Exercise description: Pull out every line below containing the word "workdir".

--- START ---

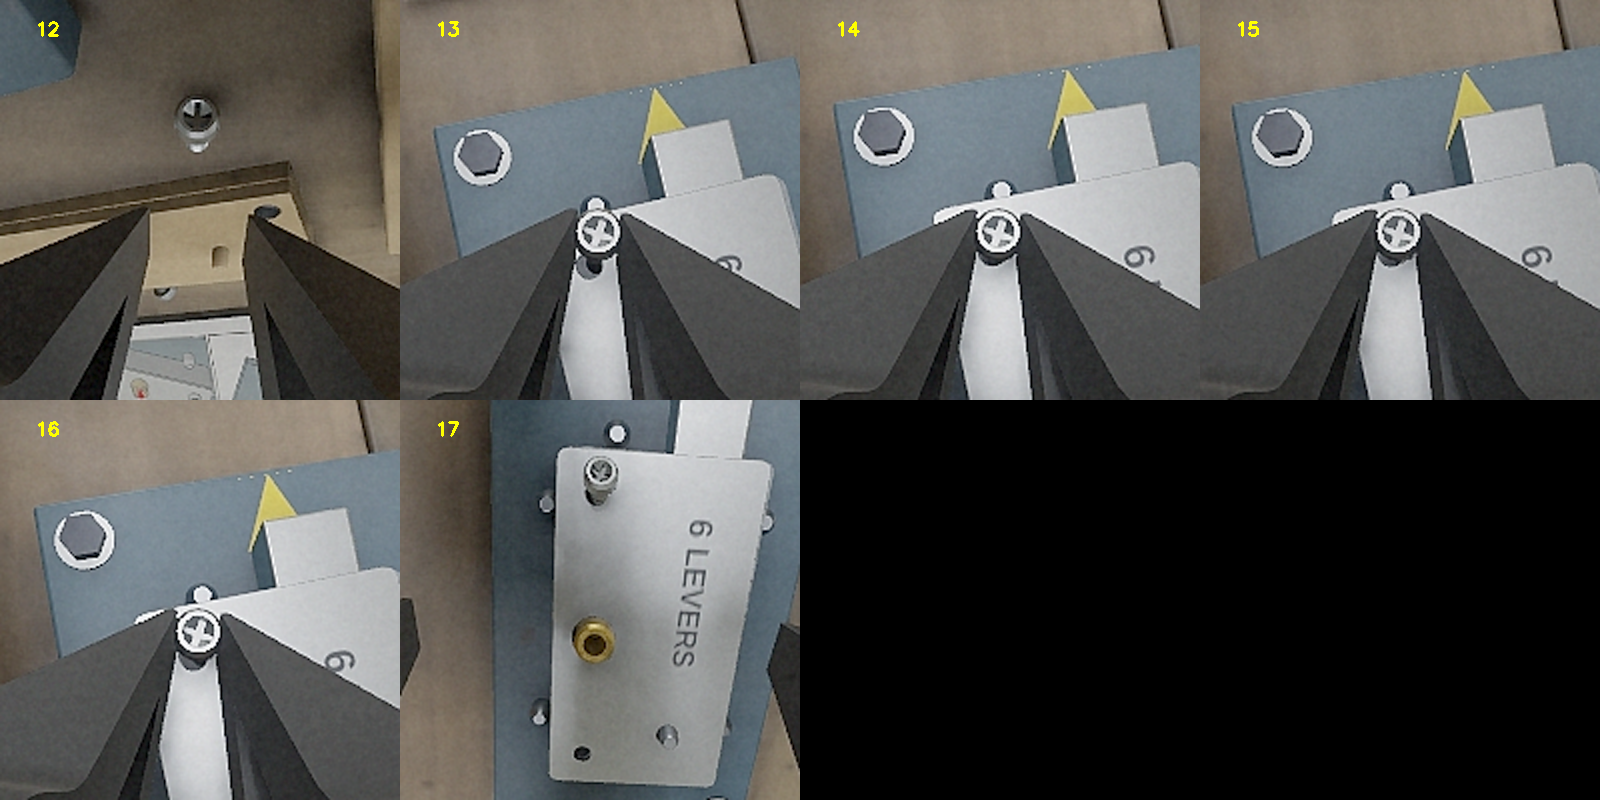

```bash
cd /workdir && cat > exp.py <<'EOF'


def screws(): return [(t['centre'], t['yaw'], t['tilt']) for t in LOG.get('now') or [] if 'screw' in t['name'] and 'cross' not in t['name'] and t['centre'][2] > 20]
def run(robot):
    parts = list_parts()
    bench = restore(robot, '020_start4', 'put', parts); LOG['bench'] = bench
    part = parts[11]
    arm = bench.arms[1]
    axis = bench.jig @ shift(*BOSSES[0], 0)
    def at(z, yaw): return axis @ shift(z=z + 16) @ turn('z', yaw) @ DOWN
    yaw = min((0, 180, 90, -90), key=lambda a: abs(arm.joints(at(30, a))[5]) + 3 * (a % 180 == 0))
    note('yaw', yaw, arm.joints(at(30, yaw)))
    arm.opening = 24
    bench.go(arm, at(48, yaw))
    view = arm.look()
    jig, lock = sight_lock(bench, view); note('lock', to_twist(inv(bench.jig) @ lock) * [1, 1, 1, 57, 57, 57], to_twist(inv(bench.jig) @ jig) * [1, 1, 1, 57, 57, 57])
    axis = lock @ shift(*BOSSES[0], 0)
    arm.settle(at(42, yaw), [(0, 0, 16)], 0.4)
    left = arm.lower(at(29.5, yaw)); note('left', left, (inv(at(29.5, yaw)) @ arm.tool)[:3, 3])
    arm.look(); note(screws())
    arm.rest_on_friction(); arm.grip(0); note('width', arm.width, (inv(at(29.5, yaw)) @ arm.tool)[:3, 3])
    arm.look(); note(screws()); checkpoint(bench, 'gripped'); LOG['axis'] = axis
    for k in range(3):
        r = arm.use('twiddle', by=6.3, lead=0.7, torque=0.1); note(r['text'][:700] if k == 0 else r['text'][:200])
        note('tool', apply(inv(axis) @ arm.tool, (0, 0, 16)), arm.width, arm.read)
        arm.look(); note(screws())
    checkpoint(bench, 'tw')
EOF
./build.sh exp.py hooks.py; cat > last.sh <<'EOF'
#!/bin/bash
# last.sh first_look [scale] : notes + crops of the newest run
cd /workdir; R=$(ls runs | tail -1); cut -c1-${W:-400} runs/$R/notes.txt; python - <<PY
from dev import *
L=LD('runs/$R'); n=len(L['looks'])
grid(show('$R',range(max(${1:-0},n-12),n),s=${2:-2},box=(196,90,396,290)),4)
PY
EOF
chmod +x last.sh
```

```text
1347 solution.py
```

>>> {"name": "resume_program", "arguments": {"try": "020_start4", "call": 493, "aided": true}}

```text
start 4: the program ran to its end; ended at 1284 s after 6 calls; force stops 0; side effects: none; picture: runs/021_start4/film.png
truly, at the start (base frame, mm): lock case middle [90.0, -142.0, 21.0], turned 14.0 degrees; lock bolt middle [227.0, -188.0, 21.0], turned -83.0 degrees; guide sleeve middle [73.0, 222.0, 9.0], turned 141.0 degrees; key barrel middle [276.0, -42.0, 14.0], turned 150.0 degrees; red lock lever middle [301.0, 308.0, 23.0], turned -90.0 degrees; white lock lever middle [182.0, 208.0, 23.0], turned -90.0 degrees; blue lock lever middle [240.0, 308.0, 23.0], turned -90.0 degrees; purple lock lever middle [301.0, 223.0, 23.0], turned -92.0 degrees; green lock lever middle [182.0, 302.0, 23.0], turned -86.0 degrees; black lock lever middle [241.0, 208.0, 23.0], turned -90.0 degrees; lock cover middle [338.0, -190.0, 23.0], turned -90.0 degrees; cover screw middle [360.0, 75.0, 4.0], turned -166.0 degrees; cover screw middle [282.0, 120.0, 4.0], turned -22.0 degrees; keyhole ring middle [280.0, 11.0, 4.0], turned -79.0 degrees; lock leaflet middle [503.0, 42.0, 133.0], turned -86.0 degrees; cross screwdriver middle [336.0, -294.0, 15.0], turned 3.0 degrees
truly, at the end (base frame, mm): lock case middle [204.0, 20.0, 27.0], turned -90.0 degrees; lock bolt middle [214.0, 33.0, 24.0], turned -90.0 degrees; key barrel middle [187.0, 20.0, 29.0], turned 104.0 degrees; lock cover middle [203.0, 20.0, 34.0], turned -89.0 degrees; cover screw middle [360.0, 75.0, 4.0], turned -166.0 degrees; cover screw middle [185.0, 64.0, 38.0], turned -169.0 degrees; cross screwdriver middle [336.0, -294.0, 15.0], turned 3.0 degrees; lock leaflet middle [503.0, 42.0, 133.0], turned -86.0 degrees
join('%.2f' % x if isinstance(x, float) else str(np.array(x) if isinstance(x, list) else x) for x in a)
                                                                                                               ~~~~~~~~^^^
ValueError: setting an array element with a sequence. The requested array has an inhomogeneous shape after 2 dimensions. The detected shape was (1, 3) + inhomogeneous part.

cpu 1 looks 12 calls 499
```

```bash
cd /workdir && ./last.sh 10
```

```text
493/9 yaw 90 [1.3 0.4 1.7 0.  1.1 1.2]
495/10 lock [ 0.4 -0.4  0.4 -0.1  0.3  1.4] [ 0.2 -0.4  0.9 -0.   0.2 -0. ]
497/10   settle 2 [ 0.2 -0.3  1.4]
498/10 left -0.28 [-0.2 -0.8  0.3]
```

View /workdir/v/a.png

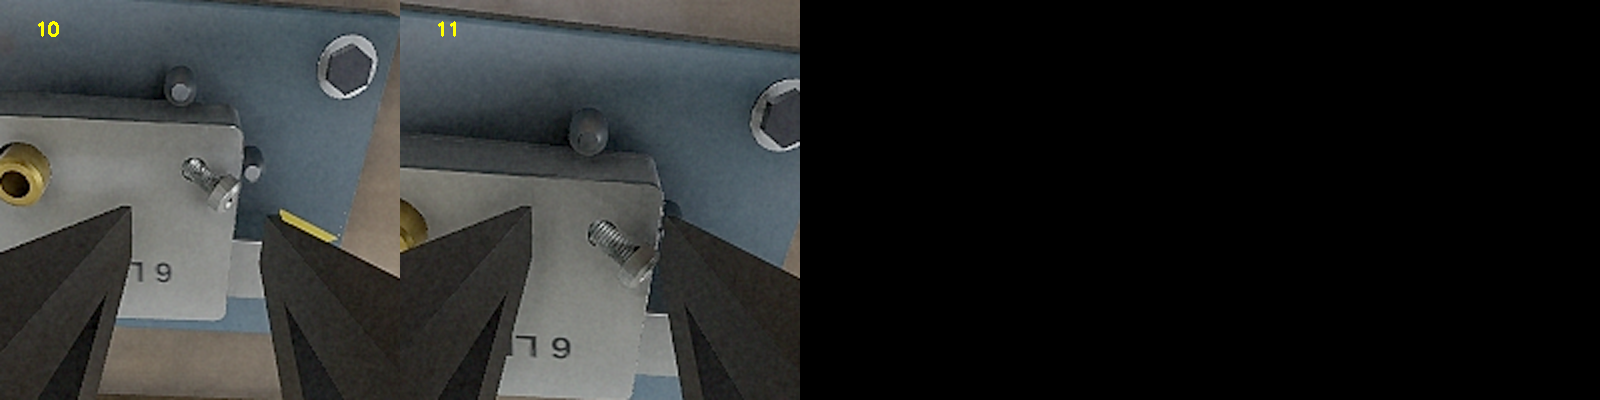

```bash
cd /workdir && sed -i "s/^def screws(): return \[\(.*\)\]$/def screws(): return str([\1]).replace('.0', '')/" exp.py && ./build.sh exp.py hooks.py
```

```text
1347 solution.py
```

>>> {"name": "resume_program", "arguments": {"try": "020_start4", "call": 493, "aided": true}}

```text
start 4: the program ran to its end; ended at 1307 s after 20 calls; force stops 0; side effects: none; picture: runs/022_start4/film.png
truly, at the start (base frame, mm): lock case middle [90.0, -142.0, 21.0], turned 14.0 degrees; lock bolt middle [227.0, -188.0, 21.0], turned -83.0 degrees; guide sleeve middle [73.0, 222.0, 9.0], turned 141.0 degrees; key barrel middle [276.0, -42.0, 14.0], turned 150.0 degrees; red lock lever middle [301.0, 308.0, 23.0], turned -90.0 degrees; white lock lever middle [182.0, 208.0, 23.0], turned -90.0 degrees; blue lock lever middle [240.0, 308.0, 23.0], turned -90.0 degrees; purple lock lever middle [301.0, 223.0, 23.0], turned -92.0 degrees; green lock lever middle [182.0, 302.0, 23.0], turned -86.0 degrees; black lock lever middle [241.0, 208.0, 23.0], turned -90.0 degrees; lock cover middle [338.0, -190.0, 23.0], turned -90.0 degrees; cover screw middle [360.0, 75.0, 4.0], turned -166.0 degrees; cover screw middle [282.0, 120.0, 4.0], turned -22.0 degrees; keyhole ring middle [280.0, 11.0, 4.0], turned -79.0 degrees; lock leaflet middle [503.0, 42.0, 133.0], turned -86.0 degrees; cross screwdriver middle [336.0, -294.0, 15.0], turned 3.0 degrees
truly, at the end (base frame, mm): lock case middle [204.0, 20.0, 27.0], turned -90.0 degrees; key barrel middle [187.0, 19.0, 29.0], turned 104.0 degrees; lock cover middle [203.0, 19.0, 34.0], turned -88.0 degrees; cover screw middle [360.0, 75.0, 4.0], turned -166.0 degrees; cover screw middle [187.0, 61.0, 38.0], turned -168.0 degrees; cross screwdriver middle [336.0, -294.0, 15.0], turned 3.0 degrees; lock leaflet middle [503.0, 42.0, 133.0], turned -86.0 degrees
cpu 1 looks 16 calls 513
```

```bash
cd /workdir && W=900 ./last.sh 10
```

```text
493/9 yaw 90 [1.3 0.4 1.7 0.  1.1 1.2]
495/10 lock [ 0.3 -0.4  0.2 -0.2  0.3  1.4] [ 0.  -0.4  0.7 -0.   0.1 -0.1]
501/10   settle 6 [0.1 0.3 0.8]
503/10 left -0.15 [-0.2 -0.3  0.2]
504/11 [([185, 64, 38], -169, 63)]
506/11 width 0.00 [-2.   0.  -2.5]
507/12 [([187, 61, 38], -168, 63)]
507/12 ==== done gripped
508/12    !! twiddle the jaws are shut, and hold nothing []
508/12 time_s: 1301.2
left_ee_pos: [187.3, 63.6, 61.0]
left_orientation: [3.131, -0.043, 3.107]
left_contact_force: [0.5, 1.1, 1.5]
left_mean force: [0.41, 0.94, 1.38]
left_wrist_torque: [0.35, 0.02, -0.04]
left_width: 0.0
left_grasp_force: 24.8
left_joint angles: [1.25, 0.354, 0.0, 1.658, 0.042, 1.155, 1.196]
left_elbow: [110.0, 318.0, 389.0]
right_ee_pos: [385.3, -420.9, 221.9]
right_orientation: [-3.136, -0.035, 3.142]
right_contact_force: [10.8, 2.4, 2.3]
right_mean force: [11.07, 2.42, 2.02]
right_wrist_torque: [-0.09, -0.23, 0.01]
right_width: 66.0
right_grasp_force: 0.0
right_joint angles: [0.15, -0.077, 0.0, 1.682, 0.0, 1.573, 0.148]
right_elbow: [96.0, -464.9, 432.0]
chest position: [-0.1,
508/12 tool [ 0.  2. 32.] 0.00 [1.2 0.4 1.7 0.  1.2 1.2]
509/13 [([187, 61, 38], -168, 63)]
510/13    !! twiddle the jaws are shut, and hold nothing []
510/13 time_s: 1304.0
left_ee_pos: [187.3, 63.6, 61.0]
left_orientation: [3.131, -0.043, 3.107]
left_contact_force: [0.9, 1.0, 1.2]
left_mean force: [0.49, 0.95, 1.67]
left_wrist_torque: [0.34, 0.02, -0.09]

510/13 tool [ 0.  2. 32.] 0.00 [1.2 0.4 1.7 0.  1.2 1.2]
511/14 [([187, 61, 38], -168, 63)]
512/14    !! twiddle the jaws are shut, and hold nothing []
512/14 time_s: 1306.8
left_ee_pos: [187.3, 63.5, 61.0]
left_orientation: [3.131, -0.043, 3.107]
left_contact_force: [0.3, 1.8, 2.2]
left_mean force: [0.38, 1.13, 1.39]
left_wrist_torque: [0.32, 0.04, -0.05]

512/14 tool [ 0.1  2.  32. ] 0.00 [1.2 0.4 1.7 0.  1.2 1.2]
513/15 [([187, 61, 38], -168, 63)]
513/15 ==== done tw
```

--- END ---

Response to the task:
cd /workdir && cat > exp.py <<'EOF'
cd /workdir; R=$(ls runs | tail -1); cut -c1-${W:-400} runs/$R/notes.txt; python - <<PY
cd /workdir && ./last.sh 10
View /workdir/v/a.png
cd /workdir && sed -i "s/^def screws(): return \[\(.*\)\]$/def screws(): return str([\1]).replace('.0', '')/" exp.py && ./build.sh exp.py hooks.py
cd /workdir && W=900 ./last.sh 10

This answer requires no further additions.